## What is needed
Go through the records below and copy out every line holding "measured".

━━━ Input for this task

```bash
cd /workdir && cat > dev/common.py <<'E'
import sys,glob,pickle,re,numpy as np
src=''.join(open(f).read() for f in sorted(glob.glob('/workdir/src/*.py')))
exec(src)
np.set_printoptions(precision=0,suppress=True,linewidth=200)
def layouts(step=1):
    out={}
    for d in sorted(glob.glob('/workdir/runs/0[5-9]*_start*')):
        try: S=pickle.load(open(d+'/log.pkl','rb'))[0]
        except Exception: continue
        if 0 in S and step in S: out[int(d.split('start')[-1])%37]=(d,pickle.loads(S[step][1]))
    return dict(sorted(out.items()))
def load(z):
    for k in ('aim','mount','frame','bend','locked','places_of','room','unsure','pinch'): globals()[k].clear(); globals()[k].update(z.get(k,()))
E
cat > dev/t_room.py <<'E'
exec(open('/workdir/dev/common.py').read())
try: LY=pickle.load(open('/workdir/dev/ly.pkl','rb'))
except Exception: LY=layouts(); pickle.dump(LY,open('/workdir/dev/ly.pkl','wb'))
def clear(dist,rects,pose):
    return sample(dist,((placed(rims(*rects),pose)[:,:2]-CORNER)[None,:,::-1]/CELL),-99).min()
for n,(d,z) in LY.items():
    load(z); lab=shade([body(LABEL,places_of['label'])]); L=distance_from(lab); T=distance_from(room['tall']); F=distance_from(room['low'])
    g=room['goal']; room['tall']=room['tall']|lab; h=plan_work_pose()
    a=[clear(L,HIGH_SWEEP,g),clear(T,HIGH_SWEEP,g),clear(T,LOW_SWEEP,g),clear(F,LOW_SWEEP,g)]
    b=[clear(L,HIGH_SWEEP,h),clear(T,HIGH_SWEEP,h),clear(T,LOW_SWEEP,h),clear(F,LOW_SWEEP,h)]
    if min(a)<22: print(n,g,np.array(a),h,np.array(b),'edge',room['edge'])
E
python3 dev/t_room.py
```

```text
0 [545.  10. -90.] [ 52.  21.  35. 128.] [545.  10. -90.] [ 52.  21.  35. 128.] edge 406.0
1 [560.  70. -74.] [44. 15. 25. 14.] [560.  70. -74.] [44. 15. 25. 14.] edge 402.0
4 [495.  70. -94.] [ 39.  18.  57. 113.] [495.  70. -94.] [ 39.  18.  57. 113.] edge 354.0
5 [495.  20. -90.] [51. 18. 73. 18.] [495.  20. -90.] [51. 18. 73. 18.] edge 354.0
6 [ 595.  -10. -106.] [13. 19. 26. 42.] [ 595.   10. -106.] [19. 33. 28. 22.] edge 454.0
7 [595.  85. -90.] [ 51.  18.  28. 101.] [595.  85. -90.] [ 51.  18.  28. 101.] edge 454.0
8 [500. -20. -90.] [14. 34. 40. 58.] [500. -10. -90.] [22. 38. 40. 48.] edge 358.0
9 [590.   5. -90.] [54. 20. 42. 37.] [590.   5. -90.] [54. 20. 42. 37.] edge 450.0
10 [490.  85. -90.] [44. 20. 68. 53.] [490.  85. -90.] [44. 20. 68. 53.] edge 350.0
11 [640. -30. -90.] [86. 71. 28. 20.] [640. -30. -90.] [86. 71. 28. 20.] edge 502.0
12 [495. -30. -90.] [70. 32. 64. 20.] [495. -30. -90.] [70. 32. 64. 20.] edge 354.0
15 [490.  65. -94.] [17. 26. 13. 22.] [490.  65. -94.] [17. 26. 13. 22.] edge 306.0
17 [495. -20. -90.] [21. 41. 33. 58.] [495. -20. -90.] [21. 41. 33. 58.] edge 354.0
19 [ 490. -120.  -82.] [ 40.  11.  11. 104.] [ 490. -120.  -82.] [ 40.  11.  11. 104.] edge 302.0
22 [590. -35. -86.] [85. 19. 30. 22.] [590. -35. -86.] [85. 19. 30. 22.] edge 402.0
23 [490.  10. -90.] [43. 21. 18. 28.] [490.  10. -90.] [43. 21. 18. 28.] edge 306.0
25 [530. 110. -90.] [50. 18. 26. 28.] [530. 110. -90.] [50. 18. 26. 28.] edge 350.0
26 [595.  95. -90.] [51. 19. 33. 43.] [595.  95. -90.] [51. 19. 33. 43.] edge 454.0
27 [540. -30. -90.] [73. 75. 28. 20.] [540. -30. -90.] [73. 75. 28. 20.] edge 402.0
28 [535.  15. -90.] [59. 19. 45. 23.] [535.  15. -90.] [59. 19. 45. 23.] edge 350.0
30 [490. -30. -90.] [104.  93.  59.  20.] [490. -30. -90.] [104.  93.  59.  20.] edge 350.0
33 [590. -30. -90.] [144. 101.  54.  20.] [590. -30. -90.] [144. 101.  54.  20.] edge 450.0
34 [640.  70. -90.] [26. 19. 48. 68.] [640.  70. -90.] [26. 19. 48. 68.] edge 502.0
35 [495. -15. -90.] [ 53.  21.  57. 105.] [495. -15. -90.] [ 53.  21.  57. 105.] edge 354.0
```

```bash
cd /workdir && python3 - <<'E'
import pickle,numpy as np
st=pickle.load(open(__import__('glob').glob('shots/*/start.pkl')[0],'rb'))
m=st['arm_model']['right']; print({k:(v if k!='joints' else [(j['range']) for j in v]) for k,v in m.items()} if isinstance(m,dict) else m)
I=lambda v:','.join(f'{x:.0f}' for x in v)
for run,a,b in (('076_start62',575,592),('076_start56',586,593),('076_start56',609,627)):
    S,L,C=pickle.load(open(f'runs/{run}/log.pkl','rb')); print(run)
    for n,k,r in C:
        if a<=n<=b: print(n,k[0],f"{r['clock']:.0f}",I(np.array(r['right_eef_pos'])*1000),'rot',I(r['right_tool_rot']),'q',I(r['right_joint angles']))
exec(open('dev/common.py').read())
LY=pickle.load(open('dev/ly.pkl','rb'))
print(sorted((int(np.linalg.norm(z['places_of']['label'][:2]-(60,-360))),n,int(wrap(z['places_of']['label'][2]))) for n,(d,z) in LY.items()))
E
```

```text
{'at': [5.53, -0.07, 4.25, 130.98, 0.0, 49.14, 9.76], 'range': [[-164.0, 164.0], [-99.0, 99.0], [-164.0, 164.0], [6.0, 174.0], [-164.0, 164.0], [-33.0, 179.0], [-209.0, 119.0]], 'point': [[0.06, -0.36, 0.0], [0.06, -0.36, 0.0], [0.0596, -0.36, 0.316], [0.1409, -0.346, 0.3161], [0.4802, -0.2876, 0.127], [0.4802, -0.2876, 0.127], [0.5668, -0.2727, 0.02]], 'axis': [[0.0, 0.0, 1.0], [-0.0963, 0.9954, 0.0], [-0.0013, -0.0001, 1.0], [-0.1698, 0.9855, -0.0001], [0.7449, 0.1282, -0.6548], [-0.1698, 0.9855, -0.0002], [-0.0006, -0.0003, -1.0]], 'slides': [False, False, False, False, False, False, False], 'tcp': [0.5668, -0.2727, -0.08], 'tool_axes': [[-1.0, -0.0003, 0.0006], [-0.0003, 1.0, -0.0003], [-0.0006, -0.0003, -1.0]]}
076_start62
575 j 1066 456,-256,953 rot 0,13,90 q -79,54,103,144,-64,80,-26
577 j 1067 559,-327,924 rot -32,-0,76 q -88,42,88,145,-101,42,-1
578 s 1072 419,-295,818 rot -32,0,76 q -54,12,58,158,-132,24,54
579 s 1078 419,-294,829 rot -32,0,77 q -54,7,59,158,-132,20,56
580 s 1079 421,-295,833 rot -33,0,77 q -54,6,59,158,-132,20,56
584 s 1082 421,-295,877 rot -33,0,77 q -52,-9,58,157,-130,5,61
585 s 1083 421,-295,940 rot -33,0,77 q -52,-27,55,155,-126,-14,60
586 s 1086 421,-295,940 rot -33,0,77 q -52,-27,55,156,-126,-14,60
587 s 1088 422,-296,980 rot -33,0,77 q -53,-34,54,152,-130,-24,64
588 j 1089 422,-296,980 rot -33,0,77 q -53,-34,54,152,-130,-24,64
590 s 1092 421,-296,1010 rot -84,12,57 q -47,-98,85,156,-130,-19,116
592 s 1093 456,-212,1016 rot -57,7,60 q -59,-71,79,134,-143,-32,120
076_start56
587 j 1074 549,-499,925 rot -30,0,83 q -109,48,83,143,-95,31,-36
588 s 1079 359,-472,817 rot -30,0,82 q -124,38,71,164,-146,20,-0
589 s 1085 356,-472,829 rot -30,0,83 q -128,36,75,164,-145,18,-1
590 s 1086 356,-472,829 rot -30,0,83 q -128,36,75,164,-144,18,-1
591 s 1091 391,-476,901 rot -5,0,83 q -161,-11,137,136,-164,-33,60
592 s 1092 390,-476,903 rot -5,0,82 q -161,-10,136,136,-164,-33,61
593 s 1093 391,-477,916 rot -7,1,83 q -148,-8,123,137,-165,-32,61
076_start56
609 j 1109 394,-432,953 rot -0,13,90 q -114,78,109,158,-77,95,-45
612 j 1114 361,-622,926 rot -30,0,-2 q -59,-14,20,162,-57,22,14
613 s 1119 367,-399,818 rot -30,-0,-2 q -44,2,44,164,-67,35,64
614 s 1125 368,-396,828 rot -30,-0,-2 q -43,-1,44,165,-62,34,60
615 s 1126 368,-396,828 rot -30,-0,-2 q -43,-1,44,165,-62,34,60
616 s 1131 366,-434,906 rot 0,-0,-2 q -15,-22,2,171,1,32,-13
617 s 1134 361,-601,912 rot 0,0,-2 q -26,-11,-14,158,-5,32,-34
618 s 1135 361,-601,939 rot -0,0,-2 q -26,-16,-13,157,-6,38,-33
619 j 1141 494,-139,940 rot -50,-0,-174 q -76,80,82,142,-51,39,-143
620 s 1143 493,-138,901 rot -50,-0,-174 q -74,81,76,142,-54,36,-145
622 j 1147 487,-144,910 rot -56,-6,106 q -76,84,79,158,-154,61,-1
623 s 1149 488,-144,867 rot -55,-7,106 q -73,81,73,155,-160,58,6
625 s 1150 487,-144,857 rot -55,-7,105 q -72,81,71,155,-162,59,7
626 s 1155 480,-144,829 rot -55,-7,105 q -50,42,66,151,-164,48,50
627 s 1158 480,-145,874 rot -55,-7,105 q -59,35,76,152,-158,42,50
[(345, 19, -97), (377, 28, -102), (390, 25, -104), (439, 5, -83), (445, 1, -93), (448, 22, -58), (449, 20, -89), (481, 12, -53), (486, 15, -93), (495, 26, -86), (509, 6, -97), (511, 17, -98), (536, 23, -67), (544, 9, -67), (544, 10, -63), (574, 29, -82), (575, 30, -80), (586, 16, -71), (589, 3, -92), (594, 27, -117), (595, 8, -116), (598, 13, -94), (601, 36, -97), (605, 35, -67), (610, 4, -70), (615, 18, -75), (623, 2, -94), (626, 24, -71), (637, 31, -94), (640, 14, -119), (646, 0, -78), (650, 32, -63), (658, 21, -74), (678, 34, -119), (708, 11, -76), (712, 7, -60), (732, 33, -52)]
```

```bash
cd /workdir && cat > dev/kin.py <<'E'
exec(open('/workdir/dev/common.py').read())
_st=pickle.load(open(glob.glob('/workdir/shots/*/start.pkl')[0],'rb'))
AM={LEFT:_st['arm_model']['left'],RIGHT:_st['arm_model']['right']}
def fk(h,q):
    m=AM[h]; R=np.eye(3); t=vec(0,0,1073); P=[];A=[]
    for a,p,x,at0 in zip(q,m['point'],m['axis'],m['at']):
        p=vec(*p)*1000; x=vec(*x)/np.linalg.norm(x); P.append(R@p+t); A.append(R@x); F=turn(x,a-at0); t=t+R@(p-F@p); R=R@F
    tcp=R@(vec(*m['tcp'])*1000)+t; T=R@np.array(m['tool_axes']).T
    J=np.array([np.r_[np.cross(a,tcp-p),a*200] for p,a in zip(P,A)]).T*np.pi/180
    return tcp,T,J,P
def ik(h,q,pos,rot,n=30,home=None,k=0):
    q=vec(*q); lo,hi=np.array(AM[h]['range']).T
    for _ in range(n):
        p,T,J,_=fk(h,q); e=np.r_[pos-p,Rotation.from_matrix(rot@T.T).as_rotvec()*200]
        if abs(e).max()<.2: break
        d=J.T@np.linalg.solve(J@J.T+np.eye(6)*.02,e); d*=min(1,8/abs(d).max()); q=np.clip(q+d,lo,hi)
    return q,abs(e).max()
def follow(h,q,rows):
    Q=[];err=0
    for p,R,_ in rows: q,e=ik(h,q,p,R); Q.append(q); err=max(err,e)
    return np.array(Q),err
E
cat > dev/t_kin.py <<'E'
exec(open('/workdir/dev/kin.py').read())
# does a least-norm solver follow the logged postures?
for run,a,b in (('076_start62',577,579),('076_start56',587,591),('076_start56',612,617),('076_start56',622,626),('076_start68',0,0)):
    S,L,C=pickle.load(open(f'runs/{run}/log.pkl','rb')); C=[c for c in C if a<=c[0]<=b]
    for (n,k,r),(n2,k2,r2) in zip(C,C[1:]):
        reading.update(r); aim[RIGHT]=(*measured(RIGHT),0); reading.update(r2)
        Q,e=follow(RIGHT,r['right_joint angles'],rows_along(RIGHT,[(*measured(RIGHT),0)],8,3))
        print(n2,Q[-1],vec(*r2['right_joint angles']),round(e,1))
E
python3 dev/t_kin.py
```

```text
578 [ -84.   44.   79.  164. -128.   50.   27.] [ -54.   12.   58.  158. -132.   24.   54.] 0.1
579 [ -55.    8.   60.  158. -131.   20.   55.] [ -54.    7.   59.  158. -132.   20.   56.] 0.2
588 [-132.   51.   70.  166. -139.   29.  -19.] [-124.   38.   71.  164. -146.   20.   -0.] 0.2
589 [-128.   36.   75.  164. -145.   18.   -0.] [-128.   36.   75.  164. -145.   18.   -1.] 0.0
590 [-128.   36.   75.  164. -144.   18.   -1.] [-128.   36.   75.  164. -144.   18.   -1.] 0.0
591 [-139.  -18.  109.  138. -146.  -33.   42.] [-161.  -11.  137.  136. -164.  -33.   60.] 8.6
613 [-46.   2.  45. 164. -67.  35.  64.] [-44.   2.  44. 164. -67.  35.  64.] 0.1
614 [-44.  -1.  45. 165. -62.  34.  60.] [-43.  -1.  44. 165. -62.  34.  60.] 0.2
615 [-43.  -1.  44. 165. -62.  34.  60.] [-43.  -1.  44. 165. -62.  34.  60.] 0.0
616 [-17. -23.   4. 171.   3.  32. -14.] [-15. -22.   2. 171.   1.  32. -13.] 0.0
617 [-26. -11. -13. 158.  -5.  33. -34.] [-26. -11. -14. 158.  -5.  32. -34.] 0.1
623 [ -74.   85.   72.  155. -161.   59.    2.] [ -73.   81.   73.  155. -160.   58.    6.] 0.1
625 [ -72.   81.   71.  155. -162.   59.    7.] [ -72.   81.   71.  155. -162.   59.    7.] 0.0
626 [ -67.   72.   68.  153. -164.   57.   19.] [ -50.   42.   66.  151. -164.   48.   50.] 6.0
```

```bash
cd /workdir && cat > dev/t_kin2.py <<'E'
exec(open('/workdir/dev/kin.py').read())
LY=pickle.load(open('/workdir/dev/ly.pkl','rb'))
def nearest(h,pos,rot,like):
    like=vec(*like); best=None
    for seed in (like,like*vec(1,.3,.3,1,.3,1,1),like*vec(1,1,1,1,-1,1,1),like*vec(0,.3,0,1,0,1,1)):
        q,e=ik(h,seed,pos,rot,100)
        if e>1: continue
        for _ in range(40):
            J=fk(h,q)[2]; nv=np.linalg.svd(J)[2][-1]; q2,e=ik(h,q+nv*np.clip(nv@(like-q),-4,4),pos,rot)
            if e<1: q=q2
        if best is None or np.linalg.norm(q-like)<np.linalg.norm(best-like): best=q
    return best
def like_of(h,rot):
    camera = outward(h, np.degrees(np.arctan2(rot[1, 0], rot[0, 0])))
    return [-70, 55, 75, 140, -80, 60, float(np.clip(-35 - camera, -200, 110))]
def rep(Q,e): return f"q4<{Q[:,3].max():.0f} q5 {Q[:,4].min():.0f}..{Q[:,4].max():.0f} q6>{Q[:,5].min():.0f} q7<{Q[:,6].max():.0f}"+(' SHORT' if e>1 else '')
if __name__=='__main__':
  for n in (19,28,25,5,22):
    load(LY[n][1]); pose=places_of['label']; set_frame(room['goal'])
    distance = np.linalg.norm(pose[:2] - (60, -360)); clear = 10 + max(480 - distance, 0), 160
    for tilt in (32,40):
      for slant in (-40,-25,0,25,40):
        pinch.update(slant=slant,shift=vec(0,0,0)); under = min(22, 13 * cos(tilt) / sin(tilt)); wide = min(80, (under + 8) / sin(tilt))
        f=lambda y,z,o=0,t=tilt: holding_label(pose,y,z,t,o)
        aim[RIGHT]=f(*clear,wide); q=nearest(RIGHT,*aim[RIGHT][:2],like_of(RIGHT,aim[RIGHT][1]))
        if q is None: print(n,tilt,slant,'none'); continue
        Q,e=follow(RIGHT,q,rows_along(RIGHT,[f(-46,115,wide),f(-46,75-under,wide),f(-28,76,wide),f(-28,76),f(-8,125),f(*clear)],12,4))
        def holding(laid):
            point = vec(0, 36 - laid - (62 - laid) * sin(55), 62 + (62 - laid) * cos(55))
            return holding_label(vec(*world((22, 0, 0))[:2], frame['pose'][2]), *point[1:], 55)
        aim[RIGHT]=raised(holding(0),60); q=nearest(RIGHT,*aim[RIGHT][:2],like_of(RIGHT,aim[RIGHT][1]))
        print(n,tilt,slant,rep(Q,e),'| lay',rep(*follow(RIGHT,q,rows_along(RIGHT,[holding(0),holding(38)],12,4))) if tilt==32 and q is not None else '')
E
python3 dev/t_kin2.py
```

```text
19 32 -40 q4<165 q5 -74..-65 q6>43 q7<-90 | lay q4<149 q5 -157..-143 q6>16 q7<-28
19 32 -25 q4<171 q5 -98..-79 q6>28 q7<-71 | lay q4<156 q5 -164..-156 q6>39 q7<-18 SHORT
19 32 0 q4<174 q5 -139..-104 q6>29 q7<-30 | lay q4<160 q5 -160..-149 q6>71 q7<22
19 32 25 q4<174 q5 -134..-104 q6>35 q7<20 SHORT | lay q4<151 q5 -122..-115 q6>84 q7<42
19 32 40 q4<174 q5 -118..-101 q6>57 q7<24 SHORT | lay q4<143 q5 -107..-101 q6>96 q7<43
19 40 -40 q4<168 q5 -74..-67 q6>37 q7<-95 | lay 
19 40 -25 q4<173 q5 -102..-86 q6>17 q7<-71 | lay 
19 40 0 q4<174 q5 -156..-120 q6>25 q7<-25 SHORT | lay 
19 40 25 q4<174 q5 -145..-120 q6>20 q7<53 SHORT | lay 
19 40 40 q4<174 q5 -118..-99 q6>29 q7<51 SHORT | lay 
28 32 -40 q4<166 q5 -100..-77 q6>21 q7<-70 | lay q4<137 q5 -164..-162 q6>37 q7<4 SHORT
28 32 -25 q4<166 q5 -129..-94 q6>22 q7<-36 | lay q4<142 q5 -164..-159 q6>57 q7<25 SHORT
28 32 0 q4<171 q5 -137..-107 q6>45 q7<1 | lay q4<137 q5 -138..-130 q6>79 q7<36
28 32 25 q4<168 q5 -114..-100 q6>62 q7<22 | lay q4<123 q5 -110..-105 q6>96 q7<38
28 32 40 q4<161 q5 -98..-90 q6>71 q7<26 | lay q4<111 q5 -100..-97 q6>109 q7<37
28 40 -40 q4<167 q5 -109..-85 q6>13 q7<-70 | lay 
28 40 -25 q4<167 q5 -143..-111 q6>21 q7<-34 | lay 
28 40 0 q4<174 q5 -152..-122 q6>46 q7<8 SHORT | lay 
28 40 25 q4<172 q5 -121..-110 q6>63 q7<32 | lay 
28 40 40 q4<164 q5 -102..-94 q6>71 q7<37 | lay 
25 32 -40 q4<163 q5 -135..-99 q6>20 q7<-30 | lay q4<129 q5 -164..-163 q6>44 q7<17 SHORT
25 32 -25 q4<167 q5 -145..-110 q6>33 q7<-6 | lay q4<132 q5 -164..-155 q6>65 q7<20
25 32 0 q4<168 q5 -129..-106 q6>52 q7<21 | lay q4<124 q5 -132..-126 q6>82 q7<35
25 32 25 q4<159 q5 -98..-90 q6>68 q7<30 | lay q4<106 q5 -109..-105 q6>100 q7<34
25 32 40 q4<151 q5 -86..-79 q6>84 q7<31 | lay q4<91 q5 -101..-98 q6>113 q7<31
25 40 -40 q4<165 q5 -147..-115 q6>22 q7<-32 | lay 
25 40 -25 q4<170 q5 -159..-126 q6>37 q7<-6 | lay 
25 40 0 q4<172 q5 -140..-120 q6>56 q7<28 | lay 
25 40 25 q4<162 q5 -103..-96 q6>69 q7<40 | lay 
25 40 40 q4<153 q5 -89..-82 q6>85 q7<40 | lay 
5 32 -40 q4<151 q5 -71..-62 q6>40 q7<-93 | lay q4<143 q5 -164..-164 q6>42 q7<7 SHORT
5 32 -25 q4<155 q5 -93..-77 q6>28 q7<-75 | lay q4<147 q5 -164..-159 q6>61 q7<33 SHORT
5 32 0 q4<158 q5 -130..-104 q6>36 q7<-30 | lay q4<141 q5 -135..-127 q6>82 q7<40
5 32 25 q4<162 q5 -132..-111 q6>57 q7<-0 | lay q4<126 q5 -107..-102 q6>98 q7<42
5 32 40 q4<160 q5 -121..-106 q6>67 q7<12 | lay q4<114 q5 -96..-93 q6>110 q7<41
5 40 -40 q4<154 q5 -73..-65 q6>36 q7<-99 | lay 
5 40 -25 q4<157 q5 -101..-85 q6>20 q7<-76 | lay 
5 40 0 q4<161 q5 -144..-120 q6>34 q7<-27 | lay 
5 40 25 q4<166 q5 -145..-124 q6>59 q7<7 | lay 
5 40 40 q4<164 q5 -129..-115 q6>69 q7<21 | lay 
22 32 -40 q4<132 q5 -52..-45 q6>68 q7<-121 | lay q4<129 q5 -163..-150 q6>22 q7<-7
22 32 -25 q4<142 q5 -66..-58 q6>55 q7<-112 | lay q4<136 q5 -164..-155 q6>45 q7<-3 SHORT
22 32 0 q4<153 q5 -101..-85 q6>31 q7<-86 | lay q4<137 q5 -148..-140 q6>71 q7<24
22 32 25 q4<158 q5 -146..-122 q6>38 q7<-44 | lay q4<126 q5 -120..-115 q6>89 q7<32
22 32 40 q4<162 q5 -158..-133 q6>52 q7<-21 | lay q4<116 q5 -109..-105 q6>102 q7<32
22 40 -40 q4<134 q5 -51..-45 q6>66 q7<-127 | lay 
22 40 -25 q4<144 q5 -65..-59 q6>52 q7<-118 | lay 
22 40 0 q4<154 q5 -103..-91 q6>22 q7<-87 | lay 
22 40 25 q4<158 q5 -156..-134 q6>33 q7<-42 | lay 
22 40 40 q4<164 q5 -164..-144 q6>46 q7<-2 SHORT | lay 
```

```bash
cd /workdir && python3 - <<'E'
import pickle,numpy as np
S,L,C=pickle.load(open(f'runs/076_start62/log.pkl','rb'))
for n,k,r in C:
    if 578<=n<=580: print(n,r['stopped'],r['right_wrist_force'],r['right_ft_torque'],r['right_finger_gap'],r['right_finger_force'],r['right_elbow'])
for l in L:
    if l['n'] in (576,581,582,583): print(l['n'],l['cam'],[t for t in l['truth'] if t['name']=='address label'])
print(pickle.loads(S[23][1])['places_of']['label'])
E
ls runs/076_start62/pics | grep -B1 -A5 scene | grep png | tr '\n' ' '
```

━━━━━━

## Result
        reading.update(r); aim[RIGHT]=(*measured(RIGHT),0); reading.update(r2)
        Q,e=follow(RIGHT,r['right_joint angles'],rows_along(RIGHT,[(*measured(RIGHT),0)],8,3))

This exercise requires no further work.